I Found A Leather-Bound Case In A Tree And I Really Wish I Had Never Found It

By

In the morning I woke in a cold sweat. I checked the time, it was just after 7 am, which was a very early time for me to be awake on a sunday morning. I had a gnawing feeling in the pit of my stomach. I got up and paced around my room, trying to shake the feeling off, when I noticed something. That old leather pencil case, carelessly left out on my desk, was open. My jaw dropped open. I tried to scream but all that came out was a whimper. I counted the pencils. One, two, three, four, five, six, seven, eight, nine. I counted again. Only nine. One was missing. Suddenly my phone buzzed on my desk and I looked down. I had several missed calls and text messages all from Sarah. I opened the most recent text and then dropped my phone in horror.

The text read:

“oh god shes dead shes dead oh god”

Hannah, I learned later, had hung herself in the night with a belt from a bar in her closet. The only clues to her death was a broken number 2 pencil clutched in her hand and a note at her feet that read: “Tell them I’m sorry.”

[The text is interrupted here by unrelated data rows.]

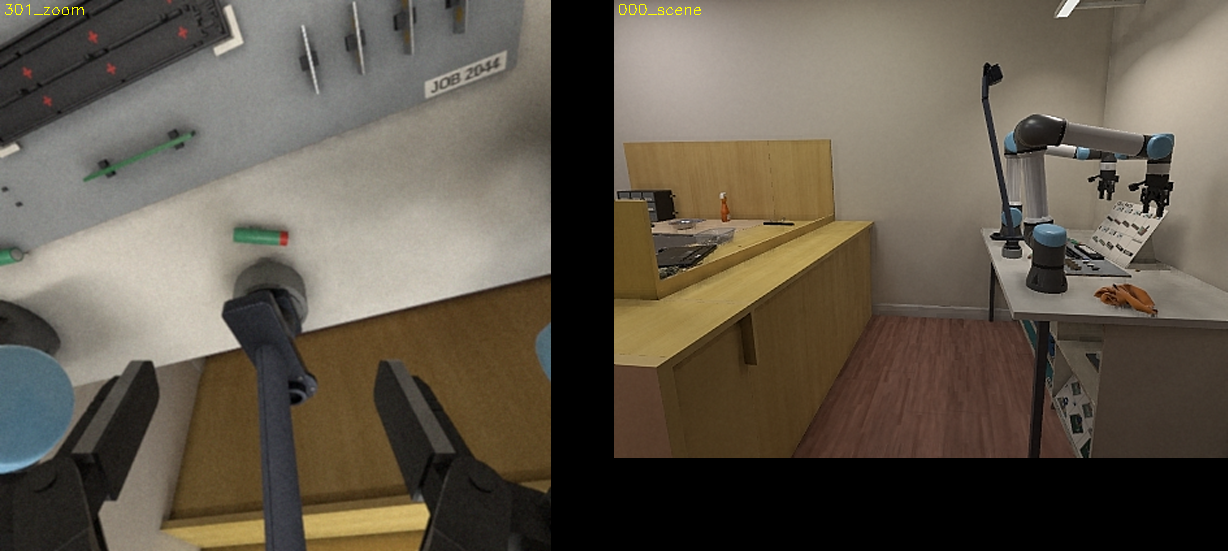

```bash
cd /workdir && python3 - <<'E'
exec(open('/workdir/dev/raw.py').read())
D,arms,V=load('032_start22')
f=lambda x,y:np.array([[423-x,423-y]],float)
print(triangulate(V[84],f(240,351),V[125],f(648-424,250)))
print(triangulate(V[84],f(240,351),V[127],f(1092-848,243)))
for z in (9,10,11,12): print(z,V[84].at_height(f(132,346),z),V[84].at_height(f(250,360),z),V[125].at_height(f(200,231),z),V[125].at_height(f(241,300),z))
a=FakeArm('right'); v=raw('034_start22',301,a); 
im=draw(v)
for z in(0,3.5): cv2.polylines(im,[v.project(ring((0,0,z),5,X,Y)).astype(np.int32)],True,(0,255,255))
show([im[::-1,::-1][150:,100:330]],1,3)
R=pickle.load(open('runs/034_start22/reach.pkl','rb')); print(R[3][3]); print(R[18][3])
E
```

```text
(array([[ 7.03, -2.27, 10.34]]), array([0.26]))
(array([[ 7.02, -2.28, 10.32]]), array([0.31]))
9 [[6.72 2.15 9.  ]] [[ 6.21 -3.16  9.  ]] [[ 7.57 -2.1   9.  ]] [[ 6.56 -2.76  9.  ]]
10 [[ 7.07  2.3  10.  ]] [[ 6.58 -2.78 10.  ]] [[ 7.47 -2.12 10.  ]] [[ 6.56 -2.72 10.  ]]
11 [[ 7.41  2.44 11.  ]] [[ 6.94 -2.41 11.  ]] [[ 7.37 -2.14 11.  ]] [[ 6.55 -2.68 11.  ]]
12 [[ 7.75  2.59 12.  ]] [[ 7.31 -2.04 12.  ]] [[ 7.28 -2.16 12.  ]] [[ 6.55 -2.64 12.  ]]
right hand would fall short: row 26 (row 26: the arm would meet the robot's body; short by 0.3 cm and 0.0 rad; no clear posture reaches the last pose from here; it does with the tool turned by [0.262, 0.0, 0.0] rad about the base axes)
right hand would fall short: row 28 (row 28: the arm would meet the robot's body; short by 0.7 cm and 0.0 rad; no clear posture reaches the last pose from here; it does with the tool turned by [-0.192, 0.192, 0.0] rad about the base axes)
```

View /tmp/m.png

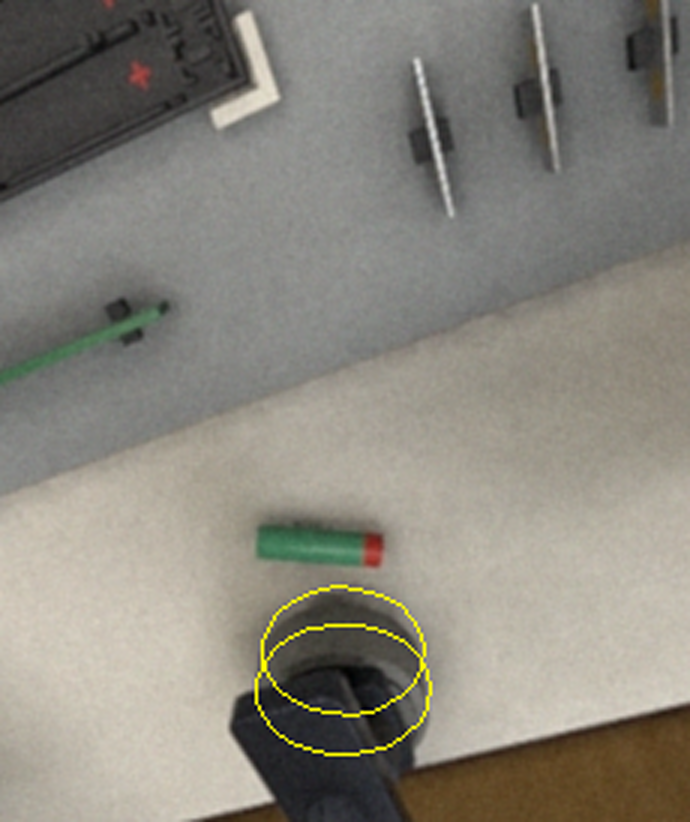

Sarah and I broke up in that way that isn’t really a breakup, but is just a silent drifting apart. Her whole world came apart with her sister’s death and I was too scared to say or do much of anything about it. A few weeks later when my parents sat me down and explained, gently, that he had gotten a new job and we needed to move again, I only feigned sadness.

Now, you may hate me for what I’m about to write, and I won’t blame you. I hate myself for it too. Because when the time to move came, I almost threw the pencils out with the countless other items of trash that came out of my room, but I didn’t. I kept them. Mostly, I kept them out of fear of what might happen if I got rid of them, but if that was the only reason then I would have left them in a box and forgotten about them. Instead, when we arrived at our new house, I put them in my desk like I always did, and before we had been there a week I began to draw with them again. I drew ravenously. I was a wild animal and the paper was my prey. I drew until my hands blistered. The things I drew then were dark things. Images of death, destruction, pain, torture, gore, mayhem, these were the only things my hand could create.